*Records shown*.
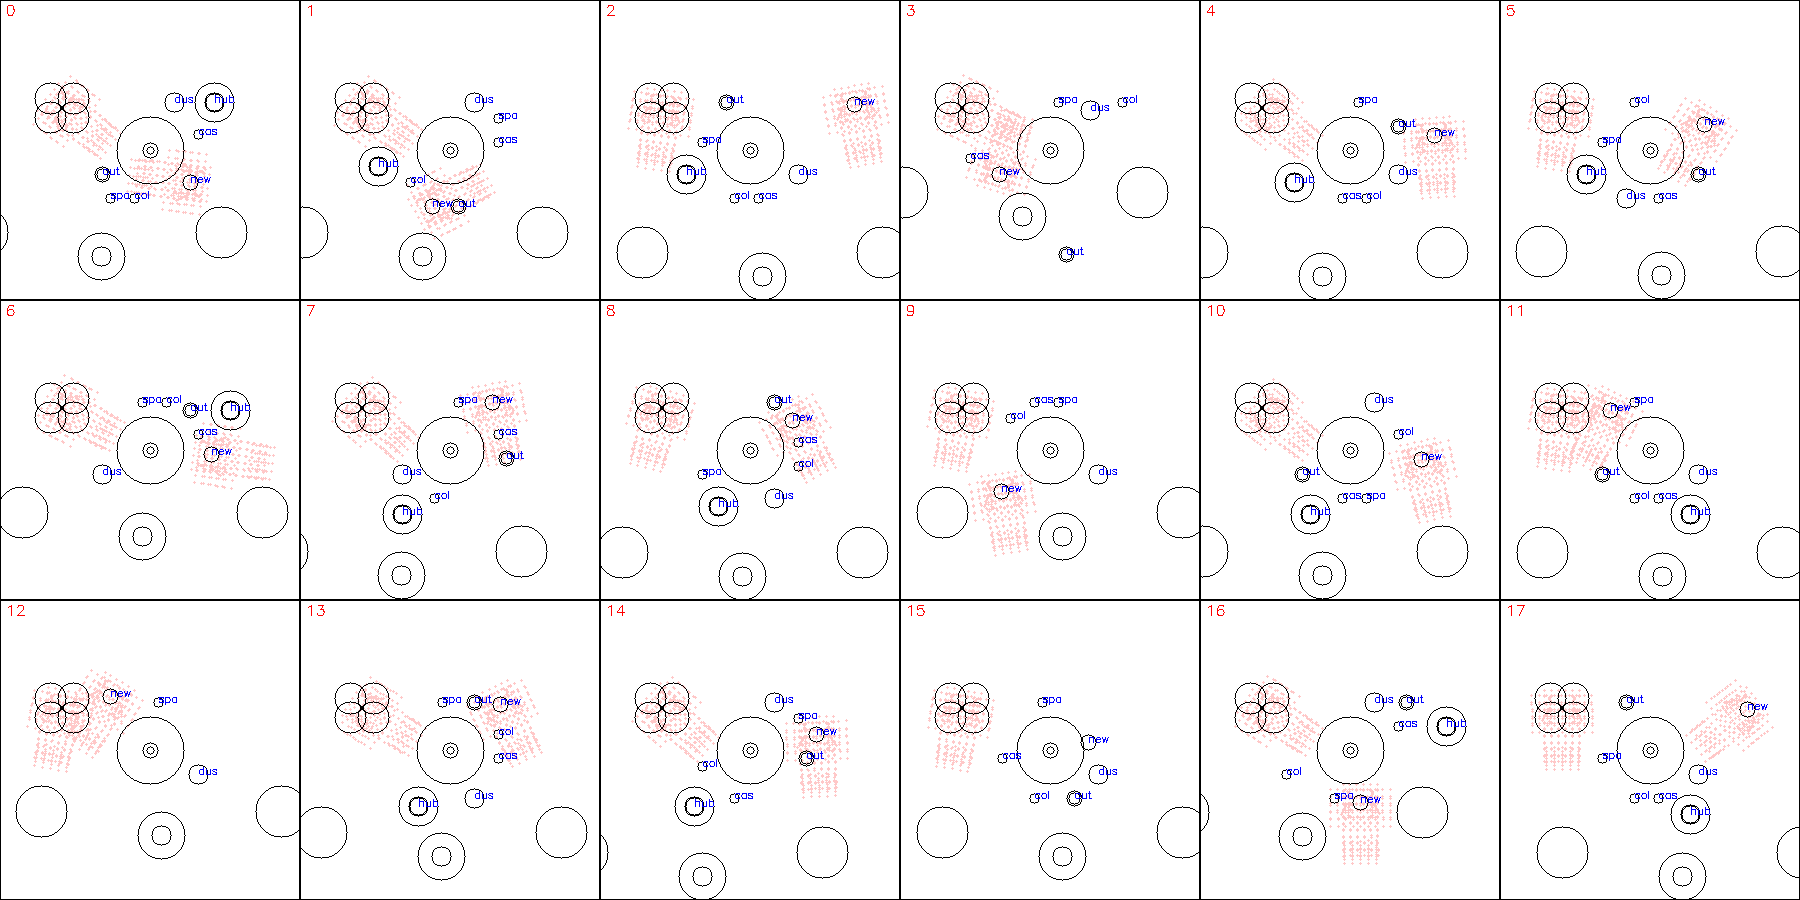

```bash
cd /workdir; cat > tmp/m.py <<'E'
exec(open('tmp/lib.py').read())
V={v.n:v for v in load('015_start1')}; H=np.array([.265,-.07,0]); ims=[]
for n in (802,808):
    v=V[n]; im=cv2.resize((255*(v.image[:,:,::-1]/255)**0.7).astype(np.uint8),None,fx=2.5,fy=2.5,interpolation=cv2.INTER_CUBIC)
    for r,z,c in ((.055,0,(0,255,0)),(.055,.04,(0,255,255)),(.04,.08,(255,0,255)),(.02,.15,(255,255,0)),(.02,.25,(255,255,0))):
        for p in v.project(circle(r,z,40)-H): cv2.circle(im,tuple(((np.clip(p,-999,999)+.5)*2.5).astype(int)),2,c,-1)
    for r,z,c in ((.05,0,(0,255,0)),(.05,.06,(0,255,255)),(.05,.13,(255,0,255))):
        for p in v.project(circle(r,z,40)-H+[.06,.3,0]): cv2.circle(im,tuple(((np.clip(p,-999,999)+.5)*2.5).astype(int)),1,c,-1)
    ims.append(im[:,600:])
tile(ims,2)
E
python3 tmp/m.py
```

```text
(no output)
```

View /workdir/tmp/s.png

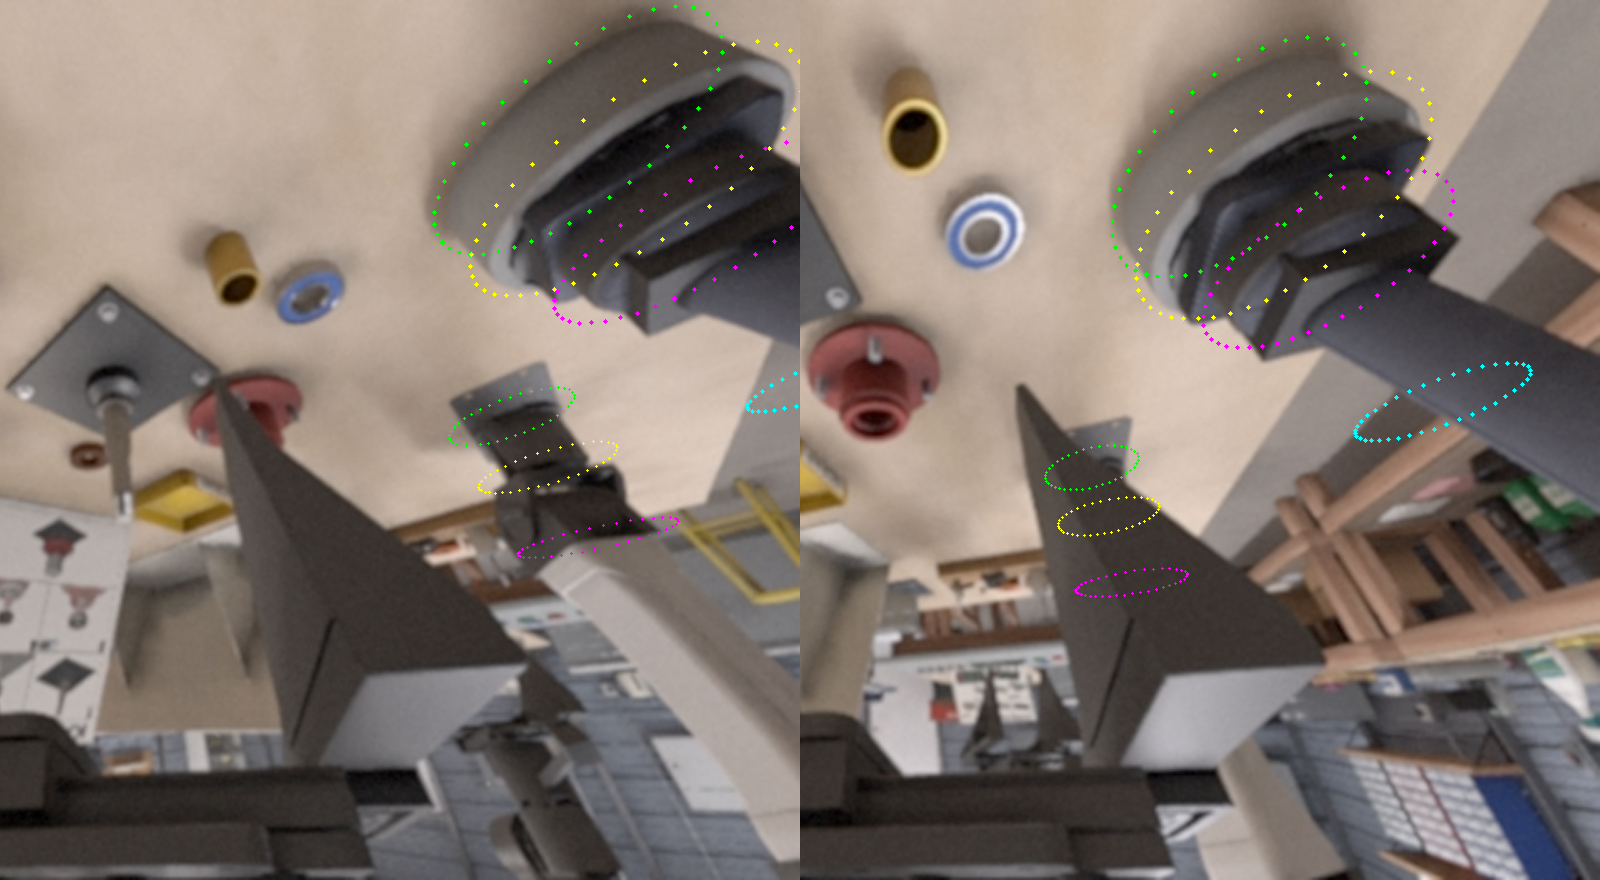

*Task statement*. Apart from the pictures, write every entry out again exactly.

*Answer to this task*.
```bash
cd /workdir; cat > tmp/m.py <<'E'
exec(open('tmp/lib.py').read())
V={v.n:v for v in load('015_start1')}; H=np.array([.265,-.07,0]); ims=[]
for n in (802,808):
    v=V[n]; im=cv2.resize((255*(v.image[:,:,::-1]/255)**0.7).astype(np.uint8),None,fx=2.5,fy=2.5,interpolation=cv2.INTER_CUBIC)
    for r,z,c in ((.055,0,(0,255,0)),(.055,.04,(0,255,255)),(.04,.08,(255,0,255)),(.02,.15,(255,255,0)),(.02,.25,(255,255,0))):
        for p in v.project(circle(r,z,40)-H): cv2.circle(im,tuple(((np.clip(p,-999,999)+.5)*2.5).astype(int)),2,c,-1)
    for r,z,c in ((.05,0,(0,255,0)),(.05,.06,(0,255,255)),(.05,.13,(255,0,255))):
        for p in v.project(circle(r,z,40)-H+[.06,.3,0]): cv2.circle(im,tuple(((np.clip(p,-999,999)+.5)*2.5).astype(int)),1,c,-1)
    ims.append(im[:,600:])
tile(ims,2)
E
python3 tmp/m.py
```

```text
(no output)
```

View /workdir/tmp/s.png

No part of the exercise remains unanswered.